Sorry NPS but I think that the thousands of daily gumbie hikers carrying their poptarts and pringles cans in one hand and their dasani in the other are more likely to be contributors. I also wonder about the tons of daily mule poop deposits.
Quandary in Winter - normally only a handful of others up there |
If you've been following my exploits over the past few years you might have noticed that as of June 2014 I haven't been doing any of the 14ers like I did in the previous half dozen years in which I did one a month or more. For one thing, I've been in a strange sort of denial/funk/mourning after the death of a great guy I climbed with or near a few times in Ouray. It was due to a disaster on Liberty Ridge and it hit me hard.
For another I just can't find myself tolerating the crowds like I used to. I do like to run, and go fast, and enjoy the feeling of pushing my body into new areas of endurance pain. Contrary to the old school with their 40 pound packs for a day hike, it's not all about counting blades of grass and goat pics. Though I have still hit PR's while taking a few minutes out for my own goat pics.
Line to the Summit of Torreys. We took the Kelso Ridge and even that had a couple hundred hikers. |
It's gotten pretty dangerous to go fast on the 14ers around here. I've had a few run-ins with illegally unleashed dogs. all of whose owners insisted that their dog did not in fact jump under my feet causing me to fall. I suppose I have a vivid imagination or they are in cahoots. I've come around a corner to find groups of people laying in the middle of the trail whimpering and fighting and they get angry when I run around them.
Downhill is probably the least safe area to pass, but even uphill can be a challenge. Using Quandary as an example, normally when I start at the parking lot any "normal" hikers below the rocky point at 13,200' will be passed by me as I head to the summit. On a weekend that would be a few hundred. In the trees that's tough, but on the steep parts it's not too hard to pass on the scree and talus and still be off the fragile tundra.
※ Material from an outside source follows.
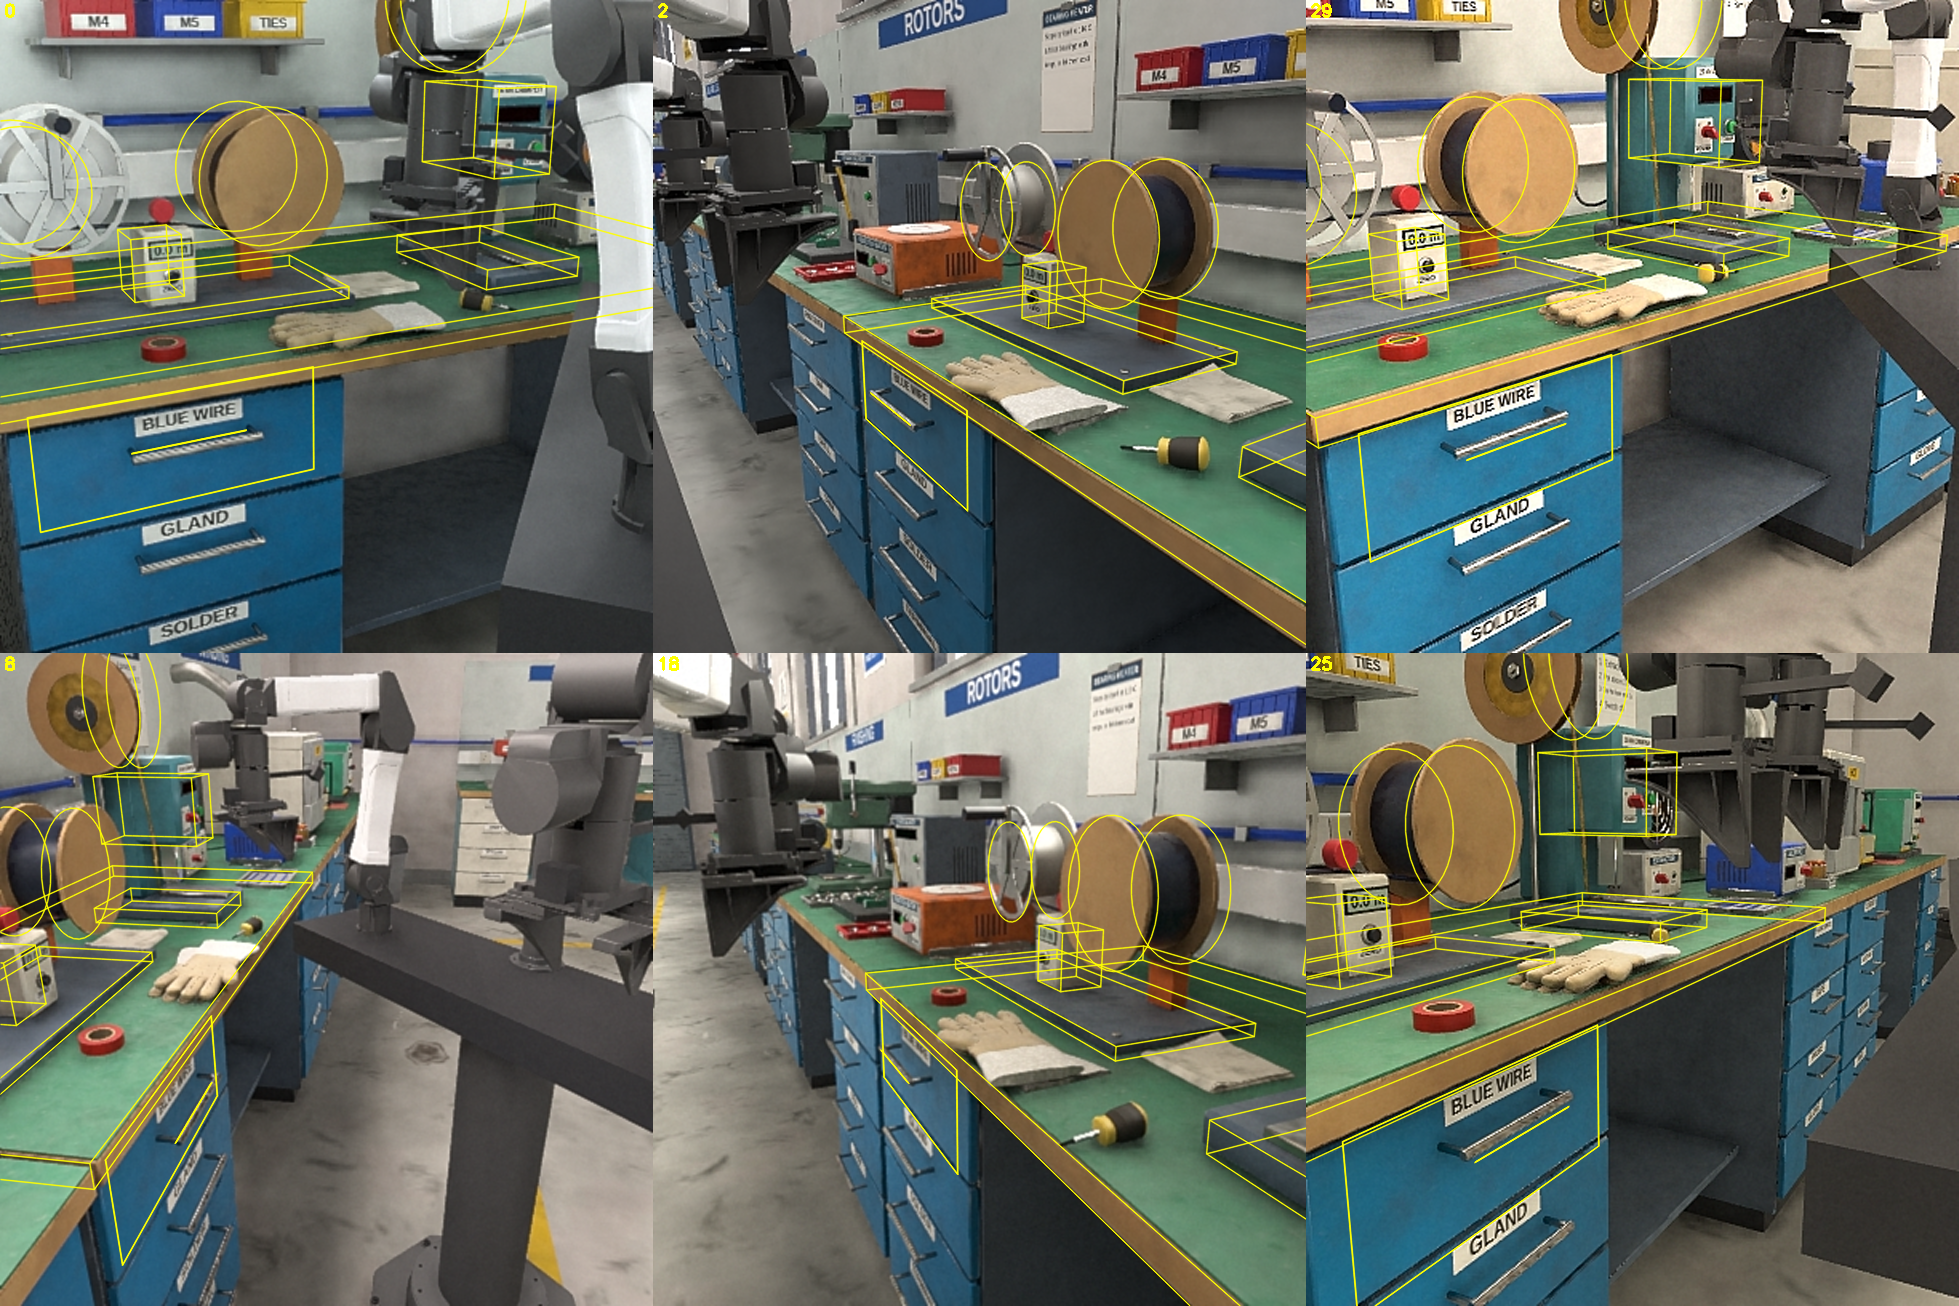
And unlike them, I won't hang out trying to feed the goats or get a selfie with my arm around their necks. I've actually seen it happening. If it were the aforementioned classic hikers that I had to deal with, it's all well and good. In the big scheme of things we're all on the same page, enjoying the mountain in slightly different ways. They will respect their fellow hikers and step aside gracefully. But to be impeded by the usual circus act that the 14ers are quickly becoming, that's another thing entirely. And the weekdays are becoming almost as bad.
It's difficult to say though, since someone from these groups will fall in love, catch the bug, and come back time and again, and before long they'll have a 40 pound pack on with 10 pound boots enjoying the freedom of the hills, and it was all worthwhile.
So I haven't been up this summer. It hasn't felt worth the risk of injury to myself or others to enjoy these peaks in my own way. I've been running on mountain bike trails where it's actually a whole lot safer. Seriously. MTB riders seem to have a good sense of courtesy and we share the trails nicely. I've even passed a few.